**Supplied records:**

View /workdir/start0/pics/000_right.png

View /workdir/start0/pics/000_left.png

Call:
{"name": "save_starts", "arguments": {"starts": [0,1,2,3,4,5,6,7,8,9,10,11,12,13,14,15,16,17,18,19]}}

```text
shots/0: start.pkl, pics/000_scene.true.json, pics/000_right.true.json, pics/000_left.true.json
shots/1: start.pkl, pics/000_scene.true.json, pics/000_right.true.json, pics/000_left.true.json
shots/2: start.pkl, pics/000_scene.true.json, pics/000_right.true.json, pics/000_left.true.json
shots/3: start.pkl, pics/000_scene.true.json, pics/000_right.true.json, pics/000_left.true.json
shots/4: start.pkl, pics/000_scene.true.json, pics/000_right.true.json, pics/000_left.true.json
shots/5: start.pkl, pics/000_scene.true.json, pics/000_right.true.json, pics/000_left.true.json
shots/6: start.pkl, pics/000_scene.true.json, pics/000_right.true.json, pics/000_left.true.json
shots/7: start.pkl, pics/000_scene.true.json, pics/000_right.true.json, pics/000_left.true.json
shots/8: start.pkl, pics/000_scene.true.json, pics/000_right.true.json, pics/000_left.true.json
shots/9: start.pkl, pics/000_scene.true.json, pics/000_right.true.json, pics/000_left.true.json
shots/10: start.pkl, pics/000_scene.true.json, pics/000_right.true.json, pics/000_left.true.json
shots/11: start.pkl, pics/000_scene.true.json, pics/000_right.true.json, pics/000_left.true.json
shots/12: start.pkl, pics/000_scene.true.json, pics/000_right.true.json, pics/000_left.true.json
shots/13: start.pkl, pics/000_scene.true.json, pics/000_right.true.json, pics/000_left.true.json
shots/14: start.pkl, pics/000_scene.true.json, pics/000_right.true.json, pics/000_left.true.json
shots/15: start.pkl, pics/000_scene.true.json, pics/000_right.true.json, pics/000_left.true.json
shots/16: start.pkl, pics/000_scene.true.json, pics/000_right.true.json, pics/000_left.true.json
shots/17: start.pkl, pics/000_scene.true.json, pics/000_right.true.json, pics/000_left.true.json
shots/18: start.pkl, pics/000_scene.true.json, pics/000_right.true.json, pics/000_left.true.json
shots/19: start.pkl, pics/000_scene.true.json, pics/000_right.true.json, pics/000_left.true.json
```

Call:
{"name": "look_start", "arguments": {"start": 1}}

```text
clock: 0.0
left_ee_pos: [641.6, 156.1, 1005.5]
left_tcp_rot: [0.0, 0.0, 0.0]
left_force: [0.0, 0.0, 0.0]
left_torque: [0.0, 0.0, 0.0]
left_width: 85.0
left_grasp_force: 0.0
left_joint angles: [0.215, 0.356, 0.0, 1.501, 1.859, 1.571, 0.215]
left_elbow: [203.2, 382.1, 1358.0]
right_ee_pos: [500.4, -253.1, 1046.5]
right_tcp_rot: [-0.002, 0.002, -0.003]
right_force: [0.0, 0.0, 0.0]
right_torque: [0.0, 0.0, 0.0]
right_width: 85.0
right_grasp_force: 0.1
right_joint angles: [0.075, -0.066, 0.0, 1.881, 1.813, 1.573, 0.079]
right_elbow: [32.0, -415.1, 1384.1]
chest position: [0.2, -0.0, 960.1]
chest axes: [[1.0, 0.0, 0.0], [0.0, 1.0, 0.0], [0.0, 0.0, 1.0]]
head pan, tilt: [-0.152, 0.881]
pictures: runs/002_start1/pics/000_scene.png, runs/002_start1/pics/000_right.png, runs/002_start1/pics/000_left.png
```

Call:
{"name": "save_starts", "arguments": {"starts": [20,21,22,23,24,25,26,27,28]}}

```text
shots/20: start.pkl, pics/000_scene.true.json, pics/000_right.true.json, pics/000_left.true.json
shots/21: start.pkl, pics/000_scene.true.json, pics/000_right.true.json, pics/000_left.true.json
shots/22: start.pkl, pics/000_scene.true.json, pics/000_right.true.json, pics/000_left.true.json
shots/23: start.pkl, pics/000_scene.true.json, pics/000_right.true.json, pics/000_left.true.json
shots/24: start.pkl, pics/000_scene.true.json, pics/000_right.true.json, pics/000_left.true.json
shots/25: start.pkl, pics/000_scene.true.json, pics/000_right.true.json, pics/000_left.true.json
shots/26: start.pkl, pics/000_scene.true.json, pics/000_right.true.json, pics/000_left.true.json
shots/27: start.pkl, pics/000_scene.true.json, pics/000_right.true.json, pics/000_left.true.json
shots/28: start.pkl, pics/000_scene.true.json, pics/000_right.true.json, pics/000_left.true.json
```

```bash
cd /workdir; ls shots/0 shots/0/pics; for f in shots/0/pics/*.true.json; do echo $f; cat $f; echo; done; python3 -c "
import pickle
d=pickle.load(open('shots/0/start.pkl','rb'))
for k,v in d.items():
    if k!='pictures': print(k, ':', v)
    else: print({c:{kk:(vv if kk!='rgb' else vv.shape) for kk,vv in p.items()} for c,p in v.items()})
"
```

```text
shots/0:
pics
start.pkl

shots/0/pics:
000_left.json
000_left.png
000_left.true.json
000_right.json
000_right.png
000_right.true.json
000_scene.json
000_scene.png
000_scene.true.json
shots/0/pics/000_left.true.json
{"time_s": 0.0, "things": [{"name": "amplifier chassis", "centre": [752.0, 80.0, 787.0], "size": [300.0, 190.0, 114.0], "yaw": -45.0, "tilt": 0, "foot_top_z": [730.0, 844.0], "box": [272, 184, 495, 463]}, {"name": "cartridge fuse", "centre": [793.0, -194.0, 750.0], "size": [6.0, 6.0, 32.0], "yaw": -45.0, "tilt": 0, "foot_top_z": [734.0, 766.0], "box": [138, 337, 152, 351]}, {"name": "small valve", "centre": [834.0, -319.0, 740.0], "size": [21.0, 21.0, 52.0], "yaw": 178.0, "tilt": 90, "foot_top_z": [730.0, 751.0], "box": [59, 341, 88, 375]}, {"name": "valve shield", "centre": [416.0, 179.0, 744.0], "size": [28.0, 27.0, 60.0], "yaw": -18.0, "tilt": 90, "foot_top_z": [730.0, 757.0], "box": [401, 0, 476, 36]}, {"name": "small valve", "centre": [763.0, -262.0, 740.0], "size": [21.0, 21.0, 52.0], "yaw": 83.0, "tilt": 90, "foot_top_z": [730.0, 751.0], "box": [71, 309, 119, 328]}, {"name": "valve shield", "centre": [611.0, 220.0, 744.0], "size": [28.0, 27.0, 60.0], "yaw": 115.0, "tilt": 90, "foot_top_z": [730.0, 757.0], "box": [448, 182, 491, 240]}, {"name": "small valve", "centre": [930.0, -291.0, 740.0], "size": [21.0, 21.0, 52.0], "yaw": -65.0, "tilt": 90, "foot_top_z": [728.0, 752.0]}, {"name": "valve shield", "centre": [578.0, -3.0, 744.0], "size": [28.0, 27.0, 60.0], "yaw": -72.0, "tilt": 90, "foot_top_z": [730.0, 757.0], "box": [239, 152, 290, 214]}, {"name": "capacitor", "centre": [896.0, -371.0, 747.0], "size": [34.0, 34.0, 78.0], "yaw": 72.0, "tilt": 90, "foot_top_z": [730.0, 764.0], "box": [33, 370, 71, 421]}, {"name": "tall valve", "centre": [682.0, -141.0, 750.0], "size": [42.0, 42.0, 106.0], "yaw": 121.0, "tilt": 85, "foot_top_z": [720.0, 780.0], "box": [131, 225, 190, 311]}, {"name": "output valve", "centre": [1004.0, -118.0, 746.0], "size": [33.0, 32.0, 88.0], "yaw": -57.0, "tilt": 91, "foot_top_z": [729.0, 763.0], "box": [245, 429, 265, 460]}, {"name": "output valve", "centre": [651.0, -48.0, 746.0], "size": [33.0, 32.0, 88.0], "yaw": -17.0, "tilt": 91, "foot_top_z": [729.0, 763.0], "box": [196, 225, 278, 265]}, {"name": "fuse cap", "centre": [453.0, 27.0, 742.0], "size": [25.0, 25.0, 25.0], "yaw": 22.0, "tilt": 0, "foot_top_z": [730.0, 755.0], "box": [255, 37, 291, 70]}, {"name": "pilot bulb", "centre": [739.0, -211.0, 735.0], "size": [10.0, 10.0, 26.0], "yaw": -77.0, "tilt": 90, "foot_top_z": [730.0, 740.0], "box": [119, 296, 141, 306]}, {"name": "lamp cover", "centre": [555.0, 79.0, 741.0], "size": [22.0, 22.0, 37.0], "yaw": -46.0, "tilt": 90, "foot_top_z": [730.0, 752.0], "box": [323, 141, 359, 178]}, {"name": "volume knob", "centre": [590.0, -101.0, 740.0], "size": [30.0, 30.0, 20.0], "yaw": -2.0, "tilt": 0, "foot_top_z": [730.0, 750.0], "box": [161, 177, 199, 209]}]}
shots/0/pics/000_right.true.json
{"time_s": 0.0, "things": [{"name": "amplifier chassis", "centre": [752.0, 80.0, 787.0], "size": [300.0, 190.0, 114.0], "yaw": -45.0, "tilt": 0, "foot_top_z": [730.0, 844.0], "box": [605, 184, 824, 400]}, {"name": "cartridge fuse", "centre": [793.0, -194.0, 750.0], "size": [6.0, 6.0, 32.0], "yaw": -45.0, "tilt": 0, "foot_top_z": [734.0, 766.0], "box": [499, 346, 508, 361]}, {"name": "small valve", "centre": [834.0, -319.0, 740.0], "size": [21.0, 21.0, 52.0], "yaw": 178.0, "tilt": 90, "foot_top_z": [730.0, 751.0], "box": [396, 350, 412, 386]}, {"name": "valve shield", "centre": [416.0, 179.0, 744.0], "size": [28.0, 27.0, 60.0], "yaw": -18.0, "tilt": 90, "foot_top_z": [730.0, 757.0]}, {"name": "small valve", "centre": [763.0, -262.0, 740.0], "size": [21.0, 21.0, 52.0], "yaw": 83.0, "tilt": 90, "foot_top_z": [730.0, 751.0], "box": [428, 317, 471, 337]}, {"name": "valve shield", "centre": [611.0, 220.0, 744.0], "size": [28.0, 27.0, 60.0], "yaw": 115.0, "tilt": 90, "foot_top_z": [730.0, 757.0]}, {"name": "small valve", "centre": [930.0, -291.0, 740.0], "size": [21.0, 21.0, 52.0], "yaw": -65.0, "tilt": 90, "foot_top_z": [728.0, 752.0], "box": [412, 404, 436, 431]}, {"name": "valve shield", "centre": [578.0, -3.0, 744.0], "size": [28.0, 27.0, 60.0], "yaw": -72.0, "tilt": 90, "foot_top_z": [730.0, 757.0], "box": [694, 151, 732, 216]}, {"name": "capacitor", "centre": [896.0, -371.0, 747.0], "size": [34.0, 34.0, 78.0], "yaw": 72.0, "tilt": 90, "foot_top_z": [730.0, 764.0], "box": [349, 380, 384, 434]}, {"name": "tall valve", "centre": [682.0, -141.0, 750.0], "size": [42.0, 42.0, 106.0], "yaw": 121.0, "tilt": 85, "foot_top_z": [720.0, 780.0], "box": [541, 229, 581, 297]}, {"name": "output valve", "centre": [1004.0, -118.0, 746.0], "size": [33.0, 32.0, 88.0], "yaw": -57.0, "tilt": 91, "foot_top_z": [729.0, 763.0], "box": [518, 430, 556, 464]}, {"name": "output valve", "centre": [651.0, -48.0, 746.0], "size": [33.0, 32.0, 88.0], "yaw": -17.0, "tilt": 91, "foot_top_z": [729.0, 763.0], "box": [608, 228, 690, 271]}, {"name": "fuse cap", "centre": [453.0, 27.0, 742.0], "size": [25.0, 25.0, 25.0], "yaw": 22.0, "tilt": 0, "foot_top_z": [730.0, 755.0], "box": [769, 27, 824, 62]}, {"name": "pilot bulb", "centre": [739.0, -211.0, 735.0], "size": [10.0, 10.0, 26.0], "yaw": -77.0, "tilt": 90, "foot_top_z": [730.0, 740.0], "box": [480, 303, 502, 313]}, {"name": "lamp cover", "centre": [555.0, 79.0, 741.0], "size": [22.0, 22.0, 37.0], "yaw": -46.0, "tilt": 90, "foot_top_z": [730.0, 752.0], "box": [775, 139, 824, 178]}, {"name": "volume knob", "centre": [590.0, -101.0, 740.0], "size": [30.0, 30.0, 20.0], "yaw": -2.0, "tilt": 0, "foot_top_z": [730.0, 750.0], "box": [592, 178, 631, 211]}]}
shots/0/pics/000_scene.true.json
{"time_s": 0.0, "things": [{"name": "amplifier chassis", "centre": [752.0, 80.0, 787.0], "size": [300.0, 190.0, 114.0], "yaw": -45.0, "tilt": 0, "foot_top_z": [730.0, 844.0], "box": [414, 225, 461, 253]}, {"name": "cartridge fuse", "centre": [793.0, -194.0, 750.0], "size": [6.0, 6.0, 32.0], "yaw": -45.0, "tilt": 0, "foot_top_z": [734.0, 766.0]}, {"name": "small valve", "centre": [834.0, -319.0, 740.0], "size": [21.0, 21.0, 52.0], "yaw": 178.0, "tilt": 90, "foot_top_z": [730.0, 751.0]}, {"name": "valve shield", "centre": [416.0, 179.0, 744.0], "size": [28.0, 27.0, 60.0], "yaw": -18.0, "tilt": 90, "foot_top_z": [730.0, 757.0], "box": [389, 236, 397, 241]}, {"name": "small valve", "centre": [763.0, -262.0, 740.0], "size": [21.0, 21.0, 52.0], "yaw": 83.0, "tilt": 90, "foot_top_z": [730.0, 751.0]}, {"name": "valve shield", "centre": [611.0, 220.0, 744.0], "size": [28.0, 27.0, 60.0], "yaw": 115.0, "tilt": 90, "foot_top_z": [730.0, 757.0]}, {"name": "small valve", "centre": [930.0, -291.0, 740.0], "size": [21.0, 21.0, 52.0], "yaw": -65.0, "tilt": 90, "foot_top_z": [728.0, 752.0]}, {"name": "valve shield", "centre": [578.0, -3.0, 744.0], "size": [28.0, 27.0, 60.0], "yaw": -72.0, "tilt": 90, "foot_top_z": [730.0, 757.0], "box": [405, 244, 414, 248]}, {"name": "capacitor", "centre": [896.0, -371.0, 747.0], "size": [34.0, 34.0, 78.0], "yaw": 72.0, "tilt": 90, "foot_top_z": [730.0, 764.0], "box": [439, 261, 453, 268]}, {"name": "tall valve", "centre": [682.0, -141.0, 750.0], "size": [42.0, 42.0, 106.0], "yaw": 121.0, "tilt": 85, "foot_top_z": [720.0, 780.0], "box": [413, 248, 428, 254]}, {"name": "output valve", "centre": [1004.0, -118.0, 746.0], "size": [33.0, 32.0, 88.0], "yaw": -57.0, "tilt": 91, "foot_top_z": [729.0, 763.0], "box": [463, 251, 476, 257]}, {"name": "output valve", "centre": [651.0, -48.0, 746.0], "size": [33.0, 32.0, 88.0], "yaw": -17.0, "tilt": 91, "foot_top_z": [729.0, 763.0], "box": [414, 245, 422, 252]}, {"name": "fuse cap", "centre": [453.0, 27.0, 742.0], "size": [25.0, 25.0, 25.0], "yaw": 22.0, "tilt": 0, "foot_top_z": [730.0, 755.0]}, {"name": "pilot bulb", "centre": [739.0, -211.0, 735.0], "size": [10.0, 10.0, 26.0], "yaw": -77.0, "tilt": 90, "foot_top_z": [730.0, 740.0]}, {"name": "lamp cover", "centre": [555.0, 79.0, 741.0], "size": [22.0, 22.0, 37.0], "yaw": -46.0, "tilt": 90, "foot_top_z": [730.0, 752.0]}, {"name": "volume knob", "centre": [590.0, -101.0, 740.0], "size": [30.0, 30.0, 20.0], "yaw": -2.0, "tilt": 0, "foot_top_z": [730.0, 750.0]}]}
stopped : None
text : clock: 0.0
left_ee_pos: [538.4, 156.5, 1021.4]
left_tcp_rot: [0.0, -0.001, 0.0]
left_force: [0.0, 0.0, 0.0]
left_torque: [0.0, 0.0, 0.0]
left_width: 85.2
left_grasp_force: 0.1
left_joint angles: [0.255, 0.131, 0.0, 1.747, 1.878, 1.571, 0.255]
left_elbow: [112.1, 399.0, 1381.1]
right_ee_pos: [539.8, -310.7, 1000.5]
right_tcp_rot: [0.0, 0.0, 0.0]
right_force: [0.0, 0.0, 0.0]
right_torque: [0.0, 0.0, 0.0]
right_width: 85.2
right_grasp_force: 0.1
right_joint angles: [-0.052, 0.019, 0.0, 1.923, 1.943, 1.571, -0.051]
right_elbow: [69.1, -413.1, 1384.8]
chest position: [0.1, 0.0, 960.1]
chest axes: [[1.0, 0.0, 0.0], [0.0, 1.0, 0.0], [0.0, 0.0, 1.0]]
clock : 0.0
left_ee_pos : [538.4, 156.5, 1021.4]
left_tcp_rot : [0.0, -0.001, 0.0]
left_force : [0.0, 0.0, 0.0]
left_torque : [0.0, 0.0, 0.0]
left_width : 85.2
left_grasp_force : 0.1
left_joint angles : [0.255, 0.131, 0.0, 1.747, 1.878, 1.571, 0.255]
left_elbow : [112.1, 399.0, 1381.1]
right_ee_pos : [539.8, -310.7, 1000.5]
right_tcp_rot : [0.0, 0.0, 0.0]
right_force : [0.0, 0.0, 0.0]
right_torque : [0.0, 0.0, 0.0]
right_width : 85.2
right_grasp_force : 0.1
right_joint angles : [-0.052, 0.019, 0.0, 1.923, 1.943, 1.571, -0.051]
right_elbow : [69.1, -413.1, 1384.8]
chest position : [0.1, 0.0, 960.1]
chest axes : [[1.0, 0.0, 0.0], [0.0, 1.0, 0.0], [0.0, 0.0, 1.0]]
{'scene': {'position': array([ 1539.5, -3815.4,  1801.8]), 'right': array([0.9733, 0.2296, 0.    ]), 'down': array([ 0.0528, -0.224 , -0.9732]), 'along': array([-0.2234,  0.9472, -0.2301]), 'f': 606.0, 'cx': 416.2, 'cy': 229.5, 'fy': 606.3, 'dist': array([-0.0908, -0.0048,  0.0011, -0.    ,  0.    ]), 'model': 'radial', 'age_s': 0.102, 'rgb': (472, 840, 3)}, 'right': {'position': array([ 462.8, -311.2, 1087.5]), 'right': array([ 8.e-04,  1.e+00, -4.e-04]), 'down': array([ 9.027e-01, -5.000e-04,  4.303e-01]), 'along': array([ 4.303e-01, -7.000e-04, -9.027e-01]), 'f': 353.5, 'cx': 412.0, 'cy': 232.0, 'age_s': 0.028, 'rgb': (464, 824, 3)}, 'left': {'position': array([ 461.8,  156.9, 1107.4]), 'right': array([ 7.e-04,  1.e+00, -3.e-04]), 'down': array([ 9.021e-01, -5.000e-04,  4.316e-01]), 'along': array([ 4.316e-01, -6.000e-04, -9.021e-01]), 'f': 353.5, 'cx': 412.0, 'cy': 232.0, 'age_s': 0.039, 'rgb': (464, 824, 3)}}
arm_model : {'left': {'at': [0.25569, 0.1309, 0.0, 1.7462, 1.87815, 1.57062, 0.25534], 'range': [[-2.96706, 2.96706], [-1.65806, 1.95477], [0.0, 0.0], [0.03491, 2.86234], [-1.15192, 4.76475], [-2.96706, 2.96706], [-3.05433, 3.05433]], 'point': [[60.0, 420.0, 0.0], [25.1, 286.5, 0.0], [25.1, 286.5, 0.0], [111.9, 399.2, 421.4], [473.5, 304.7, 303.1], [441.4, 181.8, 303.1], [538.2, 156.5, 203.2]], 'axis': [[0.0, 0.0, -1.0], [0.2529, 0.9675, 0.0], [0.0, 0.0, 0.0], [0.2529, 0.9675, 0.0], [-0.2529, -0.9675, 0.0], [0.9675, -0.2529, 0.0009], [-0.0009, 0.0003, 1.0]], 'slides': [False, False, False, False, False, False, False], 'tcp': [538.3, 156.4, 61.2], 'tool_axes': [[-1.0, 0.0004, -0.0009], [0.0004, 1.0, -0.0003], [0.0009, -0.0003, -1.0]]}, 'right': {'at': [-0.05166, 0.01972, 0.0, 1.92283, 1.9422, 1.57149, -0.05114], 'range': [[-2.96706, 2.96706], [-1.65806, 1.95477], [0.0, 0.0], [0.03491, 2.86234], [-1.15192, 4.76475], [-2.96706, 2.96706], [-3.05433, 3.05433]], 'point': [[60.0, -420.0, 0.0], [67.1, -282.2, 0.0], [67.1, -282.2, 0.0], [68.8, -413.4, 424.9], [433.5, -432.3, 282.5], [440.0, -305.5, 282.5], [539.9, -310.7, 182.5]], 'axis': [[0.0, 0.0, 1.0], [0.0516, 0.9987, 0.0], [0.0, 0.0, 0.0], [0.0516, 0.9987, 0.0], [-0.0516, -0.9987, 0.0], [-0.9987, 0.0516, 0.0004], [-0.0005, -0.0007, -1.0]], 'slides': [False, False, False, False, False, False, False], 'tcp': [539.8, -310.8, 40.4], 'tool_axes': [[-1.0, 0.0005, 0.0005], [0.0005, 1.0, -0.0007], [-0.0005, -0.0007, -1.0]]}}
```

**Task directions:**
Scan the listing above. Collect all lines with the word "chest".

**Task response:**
chest position: [0.2, -0.0, 960.1]
chest axes: [[1.0, 0.0, 0.0], [0.0, 1.0, 0.0], [0.0, 0.0, 1.0]]
chest position: [0.1, 0.0, 960.1]
chest axes: [[1.0, 0.0, 0.0], [0.0, 1.0, 0.0], [0.0, 0.0, 1.0]]
chest position : [0.1, 0.0, 960.1]
chest axes : [[1.0, 0.0, 0.0], [0.0, 1.0, 0.0], [0.0, 0.0, 1.0]]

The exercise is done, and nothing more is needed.